NO324259B1 - Stabilization winding for MVB in TN and TT networks - Google Patents

Abstract

Power supply system comprising for each phase an autotransformer (TA, TB, TC) with a parallel winding (4, 5. 6), a series winding (7, 8, 9) and a tertiary winding (22, 23, 24) galvanically separated from the parallel winding (4 , 5, 6) and the series winding (7, 8, 9) of the autotransformer, a magnetically controllable inductor (MCIA, MCIB, MCIC) comprising a first winding (13, 14, 15) and a second winding (16, 17, 18) wound around a core, and a guide winding (10, 11, 12) adapted to form a magnetic field substantially perpendicular to the field formed by the first winding and the second winding. The parallel winding (4, 5, 6) of the autotransformer (TA, TB, TC) is connected between the input voltage (Ua, Ub, Uc) and the first winding (13, 14, I 5) of the magnetically controllable inductor (MCIA, MCIB, MCIC) and the first winding (13, 14, 15) are further connected to the neutral point. The tertiary winding (22, 23, 24) of each autotransformer (TA, TB, TC) is connected to the other winding (16, 17, 18) of the corresponding magnetically controllable inductor (MCIA, MCIB, MCIC) where these pairs of windings are interconnected. The system further comprises a control circuit which, based on measured voltages and / or currents, controls the control current of each control winding (10, 11, 12) in order thereby to control the inductance of a magnetically controllable inductor (MCIA, MCIB, MCIC).

Description

Technical area

The present invention relates to a method and a system for voltage symmetrization and for increasing the short-circuit capacity. More specifically, the present invention relates to symmetrizing and increasing short-circuit capacity in a device for voltage control and/or voltage stabilization for a three-phase power supply.

Background

Undersized lines for electrical power transmission, also referred to as "weak lines", have too small a conductor cross-section in relation to the load requirements, and they also have a relatively high impedance. An undue voltage drop will result for the losses caused by undersized conductors. Undue voltage drops result in inappropriate voltage levels for the electrical power connected to the lines. WO 2004/053615 describes a system for voltage stabilization of such power lines.

In general, the TN and TT system comprises four current-carrying lines - three phases and neutral. For this system, a single-phase load will draw current from only one supply line and return this through the neutral conductor. This causes voltage unbalance when a system with weak lines has an unbalanced load. When the load is far down in the system, the disadvantage will be even more noticeable. It should be noted that for any given point on the power transmission line, "upstream" means any point closer to the distribution transformer and "downstream" means any point further away from it.

Another disadvantage related to weak grids in TN and TT networks is called neutral point displacement.
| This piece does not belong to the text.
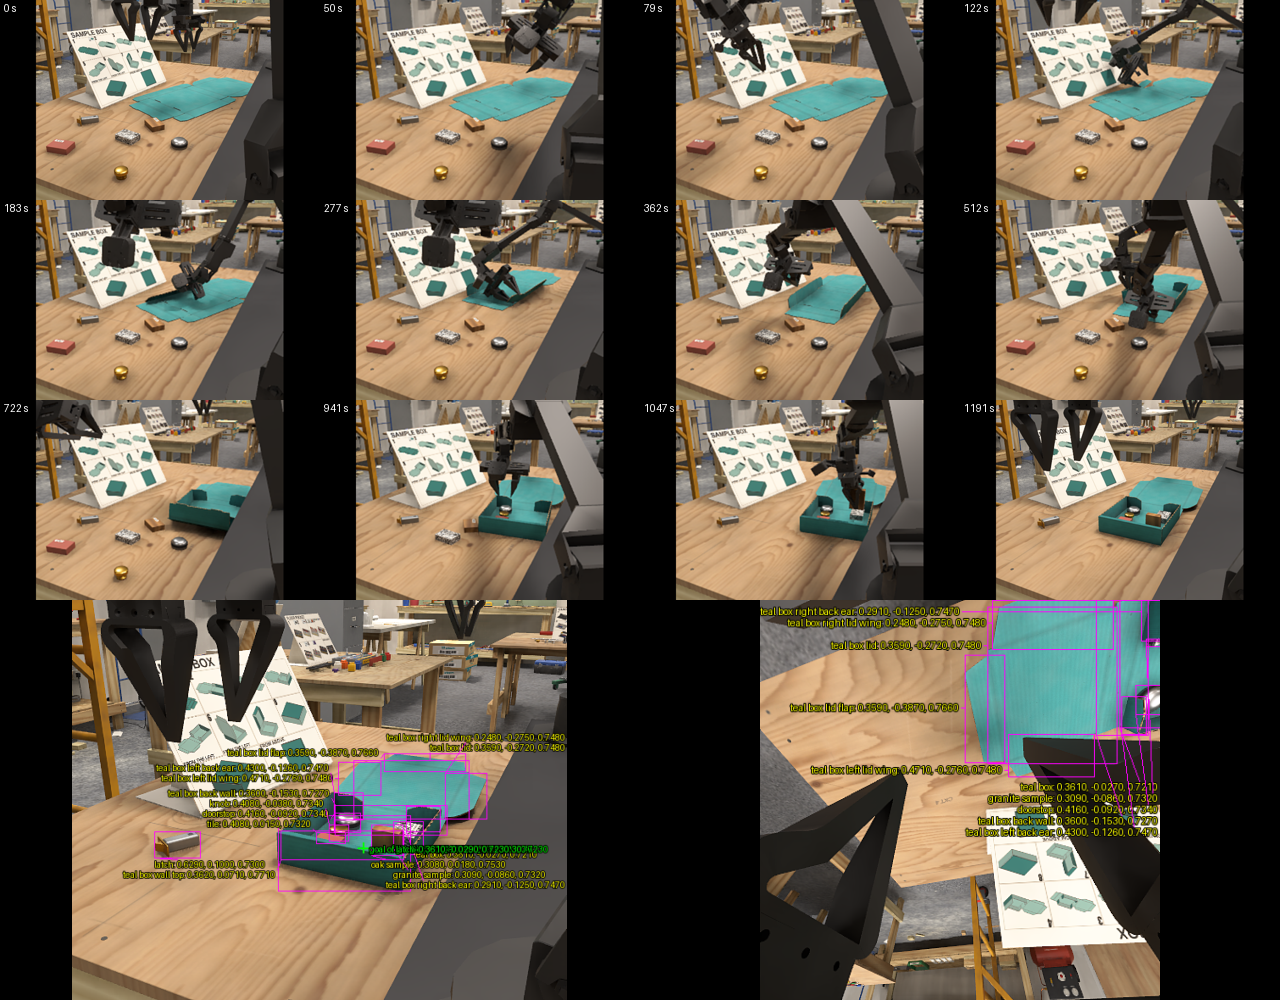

The problem is that the impedance in the neutral conductor causes a significant voltage difference between the neutral point at the distribution transformer and the neutral point far downstream when the system is non-symmetrically loaded. This increases the imbalance and also causes the system to be very unpredictable. Because of this, the voltage stabilization system as described in WO 2004/053615 will not be sufficient to stabilize the voltages at highly non-symmetrical loads in TN and TT networks. Therefore, an additional means of stabilizing the phase voltages is necessary.

In standard three-phase transformer theory, winding arrangements exist to stabilize phase voltages, i.e. make phase voltages equal in magnitude and with an internal offset of 120 electrical degrees. One such method is to use a tertiary delta winding. Such an arrangement is not suitable for the voltage stabilization system described in WO 2004/053615. This is because the system uses three single-phase autotransformers, one for each phase, where each transformer must have the ability to have an individual voltage level.

The European standard EN50160, "Voltage characteristics of electricity supplied by public distribution systems" sets, among other things, limits for permissible deviations from the nominal system voltages.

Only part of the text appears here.